Edited on Sun Mar-07-04 07:53 PM by tobius
HAARP — the High-frequency Active Auroral Research Program.

HAARP will zap the upper atmosphere with a focused and steerable electromagnetic beam. It is an advanced model of an "ionospheric heater." (The ionosphere is the electrically charged sphere surrounding Earth's upper atmosphere. It ranges between about 40 to 600 miles above Earth's surface.) <snip>
http://www.conspiracyarchive.com/NWO/HAARP.htm

HAARP is the test run for a superpowerful radio-wave beaming technology that lifts areas of the ionosphere by focusing a beam and heating those areas. Electromagnetic waves then bounce back onto Earth and penetrate everything — living and dead. ......

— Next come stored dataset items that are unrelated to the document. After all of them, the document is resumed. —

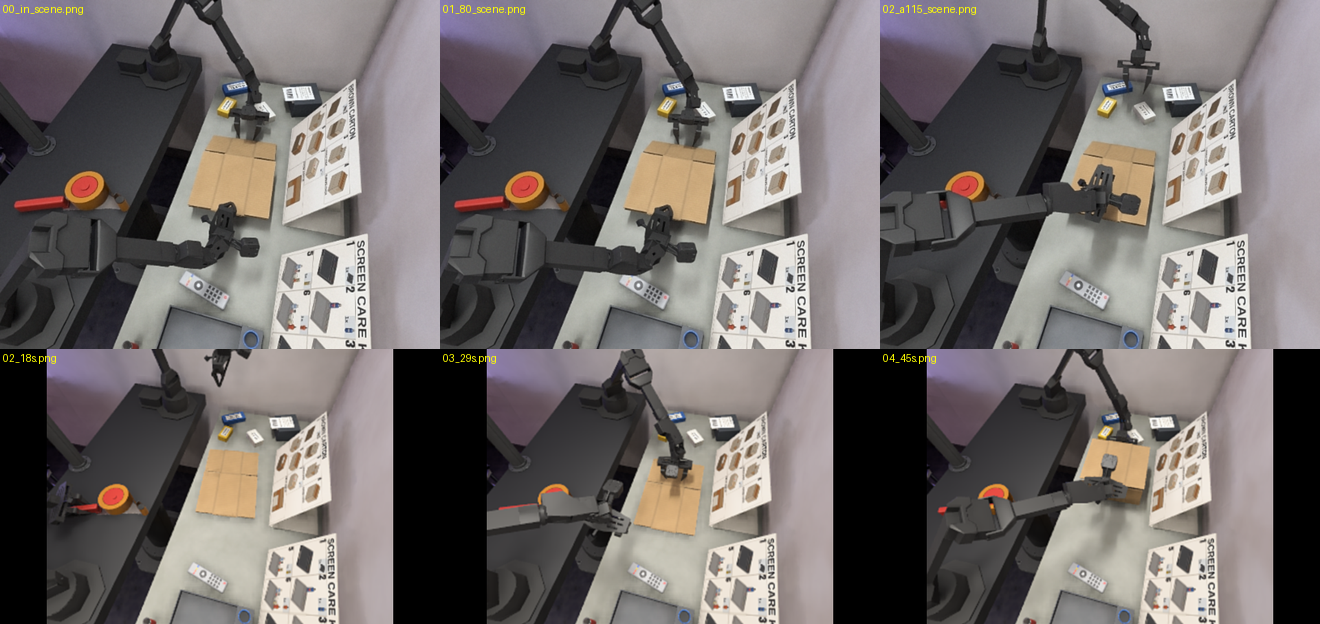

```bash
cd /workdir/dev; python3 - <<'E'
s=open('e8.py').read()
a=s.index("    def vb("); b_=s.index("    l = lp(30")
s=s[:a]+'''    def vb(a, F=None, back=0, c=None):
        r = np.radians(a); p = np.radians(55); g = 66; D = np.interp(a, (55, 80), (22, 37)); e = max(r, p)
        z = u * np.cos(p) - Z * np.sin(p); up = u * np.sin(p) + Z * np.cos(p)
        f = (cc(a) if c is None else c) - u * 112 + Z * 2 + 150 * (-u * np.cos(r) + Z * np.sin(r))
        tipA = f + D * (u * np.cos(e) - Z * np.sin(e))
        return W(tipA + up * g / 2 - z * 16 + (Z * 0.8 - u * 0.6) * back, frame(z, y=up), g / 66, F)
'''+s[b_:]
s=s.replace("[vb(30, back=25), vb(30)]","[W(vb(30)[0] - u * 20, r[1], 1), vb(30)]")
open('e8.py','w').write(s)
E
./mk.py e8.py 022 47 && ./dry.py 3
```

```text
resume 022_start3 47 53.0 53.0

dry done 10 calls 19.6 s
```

In another document prepared by the government, the U.S. Air Force claims: "The potential applications of artificial electromagnetic fields are wide-ranging and can be used in many military or quasi military situations. . . . Some of these potential uses include dealing with terrorist groups, crowd control, controlling breaches of security at military installations, and antipersonnel techniques in tactical warfare. In all of these cases the EM (electromagnetic) systems would be used to produce mild to severe physiological disruption or perceptual distortion or disorientation. In addition, the ability of individuals to function could be degraded to such a point that they would be combat-ineffective. Another advantage of electromagnetic systems is that they can provide coverage over large areas with a single system. They are silent, and countermeasures to them may be difficult to develop. . . . One last area where electromagnetic radiation may prove of some value is in enhancing abilities of individuals for anomalous phenomena."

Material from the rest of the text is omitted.